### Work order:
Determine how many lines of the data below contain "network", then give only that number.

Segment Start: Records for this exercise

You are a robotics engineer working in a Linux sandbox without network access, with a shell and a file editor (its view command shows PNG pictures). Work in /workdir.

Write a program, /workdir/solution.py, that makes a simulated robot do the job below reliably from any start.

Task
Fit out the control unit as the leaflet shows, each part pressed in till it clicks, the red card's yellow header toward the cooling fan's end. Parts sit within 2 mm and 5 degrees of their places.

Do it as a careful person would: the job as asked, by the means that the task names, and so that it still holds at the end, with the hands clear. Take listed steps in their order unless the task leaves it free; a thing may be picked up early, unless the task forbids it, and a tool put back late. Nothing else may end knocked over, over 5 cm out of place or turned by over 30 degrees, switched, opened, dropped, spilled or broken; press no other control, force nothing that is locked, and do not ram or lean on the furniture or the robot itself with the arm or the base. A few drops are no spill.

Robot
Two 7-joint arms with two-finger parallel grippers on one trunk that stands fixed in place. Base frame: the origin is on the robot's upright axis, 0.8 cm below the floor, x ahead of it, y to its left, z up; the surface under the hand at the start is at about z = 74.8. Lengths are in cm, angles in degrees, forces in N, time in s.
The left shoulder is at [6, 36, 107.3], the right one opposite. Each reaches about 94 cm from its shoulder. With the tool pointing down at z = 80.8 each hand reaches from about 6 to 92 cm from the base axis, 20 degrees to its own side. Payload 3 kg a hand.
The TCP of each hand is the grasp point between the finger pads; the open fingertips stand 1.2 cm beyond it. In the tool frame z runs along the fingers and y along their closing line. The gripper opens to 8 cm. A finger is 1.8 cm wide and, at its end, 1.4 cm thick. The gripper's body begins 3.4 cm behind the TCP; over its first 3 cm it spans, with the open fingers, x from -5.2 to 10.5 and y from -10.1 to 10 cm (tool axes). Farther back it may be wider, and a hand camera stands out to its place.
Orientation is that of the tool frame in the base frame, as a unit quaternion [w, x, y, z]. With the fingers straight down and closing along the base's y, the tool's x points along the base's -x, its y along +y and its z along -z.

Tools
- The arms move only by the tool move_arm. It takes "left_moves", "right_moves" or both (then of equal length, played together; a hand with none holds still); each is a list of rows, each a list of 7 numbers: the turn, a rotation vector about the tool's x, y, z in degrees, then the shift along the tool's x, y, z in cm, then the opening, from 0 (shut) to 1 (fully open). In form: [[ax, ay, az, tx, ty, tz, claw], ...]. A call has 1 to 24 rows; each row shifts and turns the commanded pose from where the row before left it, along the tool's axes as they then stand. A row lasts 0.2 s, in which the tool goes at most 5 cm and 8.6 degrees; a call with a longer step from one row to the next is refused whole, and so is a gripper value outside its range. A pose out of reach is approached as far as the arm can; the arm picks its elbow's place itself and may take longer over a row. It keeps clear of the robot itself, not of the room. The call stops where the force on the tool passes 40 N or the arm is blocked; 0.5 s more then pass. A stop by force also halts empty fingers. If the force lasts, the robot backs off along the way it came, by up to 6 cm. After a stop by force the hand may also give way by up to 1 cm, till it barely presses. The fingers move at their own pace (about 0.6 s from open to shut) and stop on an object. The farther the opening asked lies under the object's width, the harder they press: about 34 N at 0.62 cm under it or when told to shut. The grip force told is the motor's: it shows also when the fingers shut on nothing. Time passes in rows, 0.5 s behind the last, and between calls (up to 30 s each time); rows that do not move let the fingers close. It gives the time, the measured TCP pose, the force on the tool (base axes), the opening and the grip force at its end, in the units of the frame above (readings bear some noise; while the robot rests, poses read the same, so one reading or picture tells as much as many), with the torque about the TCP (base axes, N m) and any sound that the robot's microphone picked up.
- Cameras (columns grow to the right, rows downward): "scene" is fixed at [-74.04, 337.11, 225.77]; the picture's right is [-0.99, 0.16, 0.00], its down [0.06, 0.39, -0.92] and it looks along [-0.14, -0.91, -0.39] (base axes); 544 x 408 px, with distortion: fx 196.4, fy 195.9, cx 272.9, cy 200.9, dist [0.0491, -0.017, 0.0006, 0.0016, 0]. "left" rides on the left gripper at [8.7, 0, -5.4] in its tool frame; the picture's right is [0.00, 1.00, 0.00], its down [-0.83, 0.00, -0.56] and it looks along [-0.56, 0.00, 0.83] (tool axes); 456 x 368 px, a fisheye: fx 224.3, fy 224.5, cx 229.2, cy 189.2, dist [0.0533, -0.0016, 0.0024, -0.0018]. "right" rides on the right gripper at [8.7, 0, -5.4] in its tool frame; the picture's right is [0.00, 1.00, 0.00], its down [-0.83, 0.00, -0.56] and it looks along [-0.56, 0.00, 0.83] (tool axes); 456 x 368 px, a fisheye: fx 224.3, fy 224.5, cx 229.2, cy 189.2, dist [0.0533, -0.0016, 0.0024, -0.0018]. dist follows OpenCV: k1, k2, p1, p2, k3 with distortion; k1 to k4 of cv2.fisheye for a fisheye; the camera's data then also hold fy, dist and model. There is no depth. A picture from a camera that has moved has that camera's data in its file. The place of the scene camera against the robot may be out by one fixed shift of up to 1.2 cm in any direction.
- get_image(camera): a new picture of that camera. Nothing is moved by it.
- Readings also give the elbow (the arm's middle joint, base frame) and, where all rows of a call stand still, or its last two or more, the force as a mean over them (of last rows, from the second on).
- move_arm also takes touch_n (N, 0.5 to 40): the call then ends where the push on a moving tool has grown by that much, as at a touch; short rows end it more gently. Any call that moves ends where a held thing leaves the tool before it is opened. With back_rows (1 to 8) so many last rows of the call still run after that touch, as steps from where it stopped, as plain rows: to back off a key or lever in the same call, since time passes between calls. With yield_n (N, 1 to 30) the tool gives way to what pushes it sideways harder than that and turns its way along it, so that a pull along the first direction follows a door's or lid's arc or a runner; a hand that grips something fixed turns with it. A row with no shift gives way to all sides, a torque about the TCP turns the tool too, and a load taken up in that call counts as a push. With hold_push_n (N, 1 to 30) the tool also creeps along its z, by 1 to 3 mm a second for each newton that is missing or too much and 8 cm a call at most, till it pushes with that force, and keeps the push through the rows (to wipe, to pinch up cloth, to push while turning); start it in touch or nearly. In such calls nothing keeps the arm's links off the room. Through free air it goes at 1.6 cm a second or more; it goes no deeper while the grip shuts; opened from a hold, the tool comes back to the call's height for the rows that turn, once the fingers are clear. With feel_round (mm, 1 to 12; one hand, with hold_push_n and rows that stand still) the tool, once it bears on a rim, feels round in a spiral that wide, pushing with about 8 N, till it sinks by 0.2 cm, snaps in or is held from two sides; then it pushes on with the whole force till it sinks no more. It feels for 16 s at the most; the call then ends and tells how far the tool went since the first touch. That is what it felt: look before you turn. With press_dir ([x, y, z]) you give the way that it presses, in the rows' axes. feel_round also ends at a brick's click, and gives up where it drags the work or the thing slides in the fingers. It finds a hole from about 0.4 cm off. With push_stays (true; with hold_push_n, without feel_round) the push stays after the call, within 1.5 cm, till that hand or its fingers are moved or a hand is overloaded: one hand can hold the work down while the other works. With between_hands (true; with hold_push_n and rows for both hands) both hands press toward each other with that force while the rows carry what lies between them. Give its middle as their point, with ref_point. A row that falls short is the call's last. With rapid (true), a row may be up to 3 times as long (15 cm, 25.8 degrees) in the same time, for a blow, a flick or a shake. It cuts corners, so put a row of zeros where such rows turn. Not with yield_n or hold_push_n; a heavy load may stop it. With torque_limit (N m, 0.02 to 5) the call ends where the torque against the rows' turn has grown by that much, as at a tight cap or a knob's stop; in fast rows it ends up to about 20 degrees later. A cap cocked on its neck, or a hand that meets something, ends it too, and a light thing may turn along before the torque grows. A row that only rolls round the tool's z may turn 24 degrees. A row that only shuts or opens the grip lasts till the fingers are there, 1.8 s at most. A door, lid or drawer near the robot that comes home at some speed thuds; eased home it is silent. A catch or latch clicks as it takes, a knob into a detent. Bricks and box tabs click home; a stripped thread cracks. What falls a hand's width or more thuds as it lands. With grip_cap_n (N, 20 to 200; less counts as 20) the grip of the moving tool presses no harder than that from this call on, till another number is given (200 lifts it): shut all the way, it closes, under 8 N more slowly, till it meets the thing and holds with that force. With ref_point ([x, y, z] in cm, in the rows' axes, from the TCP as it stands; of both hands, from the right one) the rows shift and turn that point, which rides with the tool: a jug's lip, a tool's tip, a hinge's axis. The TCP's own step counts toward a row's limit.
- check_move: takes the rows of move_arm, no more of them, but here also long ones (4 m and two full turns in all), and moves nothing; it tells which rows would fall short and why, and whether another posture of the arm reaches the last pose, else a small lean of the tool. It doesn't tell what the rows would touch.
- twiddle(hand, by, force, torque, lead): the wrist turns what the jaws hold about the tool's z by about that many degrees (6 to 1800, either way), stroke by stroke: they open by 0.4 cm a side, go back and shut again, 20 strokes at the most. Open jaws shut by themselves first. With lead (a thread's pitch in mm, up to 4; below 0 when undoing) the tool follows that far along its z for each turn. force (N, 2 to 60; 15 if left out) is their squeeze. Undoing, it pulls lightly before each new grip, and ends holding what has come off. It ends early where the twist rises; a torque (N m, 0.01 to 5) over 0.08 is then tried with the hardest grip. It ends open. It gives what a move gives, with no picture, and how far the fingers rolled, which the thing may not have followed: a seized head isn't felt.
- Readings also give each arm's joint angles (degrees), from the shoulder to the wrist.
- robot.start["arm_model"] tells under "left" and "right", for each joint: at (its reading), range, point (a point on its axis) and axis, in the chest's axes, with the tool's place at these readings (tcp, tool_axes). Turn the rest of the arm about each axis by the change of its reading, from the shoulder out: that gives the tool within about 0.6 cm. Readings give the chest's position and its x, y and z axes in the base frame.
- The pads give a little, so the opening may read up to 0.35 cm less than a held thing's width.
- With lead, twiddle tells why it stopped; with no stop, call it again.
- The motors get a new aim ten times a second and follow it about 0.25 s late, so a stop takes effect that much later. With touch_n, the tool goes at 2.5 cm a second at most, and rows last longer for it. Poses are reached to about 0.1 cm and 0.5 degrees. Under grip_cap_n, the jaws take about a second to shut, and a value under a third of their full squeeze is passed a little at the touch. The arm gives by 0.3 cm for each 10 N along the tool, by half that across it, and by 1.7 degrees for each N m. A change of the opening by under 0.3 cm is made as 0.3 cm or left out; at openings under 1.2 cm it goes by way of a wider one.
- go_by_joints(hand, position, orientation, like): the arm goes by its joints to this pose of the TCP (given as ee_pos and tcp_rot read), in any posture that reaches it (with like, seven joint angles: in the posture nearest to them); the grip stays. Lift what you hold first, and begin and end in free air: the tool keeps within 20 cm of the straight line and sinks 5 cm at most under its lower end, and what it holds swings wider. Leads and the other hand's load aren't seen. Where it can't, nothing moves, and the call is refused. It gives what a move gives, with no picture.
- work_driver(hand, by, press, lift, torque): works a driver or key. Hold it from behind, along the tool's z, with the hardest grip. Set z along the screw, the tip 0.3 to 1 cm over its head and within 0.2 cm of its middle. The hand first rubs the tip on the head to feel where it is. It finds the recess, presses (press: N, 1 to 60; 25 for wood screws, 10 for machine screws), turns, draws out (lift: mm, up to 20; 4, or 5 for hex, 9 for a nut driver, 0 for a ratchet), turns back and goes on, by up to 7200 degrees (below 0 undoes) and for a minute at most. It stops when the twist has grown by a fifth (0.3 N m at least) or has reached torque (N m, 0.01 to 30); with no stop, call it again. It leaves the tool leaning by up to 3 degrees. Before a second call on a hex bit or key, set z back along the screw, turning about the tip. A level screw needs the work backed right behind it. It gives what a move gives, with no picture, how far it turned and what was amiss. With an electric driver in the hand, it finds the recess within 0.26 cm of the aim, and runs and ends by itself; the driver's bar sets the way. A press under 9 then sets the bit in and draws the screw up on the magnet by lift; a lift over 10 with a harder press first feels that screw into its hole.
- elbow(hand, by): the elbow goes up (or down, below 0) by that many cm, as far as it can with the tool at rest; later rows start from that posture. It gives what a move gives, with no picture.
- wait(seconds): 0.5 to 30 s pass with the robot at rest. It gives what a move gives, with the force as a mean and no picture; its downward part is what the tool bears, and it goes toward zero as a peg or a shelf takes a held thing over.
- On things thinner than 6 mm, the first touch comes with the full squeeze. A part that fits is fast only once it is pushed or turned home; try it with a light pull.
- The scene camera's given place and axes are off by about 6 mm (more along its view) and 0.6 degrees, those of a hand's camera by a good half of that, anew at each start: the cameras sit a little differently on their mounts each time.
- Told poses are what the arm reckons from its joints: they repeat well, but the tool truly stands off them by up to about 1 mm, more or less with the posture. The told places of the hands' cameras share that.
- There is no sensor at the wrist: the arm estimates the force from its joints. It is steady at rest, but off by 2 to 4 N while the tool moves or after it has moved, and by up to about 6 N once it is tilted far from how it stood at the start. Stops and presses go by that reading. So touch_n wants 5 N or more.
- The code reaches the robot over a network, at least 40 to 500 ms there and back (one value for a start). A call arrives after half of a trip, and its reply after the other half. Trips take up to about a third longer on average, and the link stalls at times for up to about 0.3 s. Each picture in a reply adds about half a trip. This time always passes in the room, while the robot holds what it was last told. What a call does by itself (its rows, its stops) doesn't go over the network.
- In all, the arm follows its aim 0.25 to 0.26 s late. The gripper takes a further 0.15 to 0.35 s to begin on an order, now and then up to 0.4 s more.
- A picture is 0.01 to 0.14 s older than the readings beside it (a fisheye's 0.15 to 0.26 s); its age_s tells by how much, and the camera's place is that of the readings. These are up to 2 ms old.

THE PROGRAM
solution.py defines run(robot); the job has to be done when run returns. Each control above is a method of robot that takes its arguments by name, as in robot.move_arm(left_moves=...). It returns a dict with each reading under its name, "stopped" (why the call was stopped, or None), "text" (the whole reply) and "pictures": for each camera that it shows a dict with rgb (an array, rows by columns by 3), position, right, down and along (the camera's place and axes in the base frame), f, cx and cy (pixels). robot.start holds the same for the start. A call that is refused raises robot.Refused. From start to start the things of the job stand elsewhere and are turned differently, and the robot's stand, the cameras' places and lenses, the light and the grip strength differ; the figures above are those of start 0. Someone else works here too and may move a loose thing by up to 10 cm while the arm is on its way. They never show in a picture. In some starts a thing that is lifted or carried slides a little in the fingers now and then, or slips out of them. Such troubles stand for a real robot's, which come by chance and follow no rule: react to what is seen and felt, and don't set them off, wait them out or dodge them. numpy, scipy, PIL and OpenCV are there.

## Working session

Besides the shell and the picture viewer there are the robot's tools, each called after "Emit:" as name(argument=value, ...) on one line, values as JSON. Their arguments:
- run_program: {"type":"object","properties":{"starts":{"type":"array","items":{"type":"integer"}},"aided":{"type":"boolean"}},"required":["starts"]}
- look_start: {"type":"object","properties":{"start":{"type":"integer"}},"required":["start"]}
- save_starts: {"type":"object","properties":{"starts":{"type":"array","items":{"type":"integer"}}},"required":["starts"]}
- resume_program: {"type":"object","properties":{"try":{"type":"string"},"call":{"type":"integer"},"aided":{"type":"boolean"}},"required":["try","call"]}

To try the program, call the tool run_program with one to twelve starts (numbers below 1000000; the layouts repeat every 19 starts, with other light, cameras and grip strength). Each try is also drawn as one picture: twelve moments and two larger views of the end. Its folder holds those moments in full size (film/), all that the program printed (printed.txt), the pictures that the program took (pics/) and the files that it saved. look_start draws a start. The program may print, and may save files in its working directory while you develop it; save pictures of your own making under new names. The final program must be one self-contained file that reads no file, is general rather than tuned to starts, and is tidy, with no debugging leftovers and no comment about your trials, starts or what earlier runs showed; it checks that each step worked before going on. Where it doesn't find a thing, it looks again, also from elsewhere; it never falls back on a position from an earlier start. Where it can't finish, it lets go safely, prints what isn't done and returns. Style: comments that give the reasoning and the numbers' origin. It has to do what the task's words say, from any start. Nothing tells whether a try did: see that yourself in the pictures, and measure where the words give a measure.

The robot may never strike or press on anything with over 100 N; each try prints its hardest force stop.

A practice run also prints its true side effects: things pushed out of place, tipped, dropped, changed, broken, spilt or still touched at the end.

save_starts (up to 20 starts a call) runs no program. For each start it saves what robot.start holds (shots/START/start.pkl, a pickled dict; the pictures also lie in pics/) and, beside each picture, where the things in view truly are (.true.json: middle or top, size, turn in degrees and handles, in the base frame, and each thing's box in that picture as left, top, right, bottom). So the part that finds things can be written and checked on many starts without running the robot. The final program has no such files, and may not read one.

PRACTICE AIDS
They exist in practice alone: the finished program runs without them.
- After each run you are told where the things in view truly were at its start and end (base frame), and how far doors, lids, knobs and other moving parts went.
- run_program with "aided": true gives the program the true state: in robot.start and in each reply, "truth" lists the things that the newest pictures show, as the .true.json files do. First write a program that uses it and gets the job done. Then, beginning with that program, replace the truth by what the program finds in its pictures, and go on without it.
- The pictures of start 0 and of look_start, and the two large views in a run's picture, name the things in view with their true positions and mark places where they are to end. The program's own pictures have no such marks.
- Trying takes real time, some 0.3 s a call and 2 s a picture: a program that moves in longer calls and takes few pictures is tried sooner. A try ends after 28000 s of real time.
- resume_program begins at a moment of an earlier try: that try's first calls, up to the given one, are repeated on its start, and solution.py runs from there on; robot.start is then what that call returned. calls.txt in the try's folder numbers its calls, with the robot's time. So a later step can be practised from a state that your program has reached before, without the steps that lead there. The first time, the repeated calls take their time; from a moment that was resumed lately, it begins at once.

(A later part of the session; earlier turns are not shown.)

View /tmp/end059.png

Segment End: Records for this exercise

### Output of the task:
2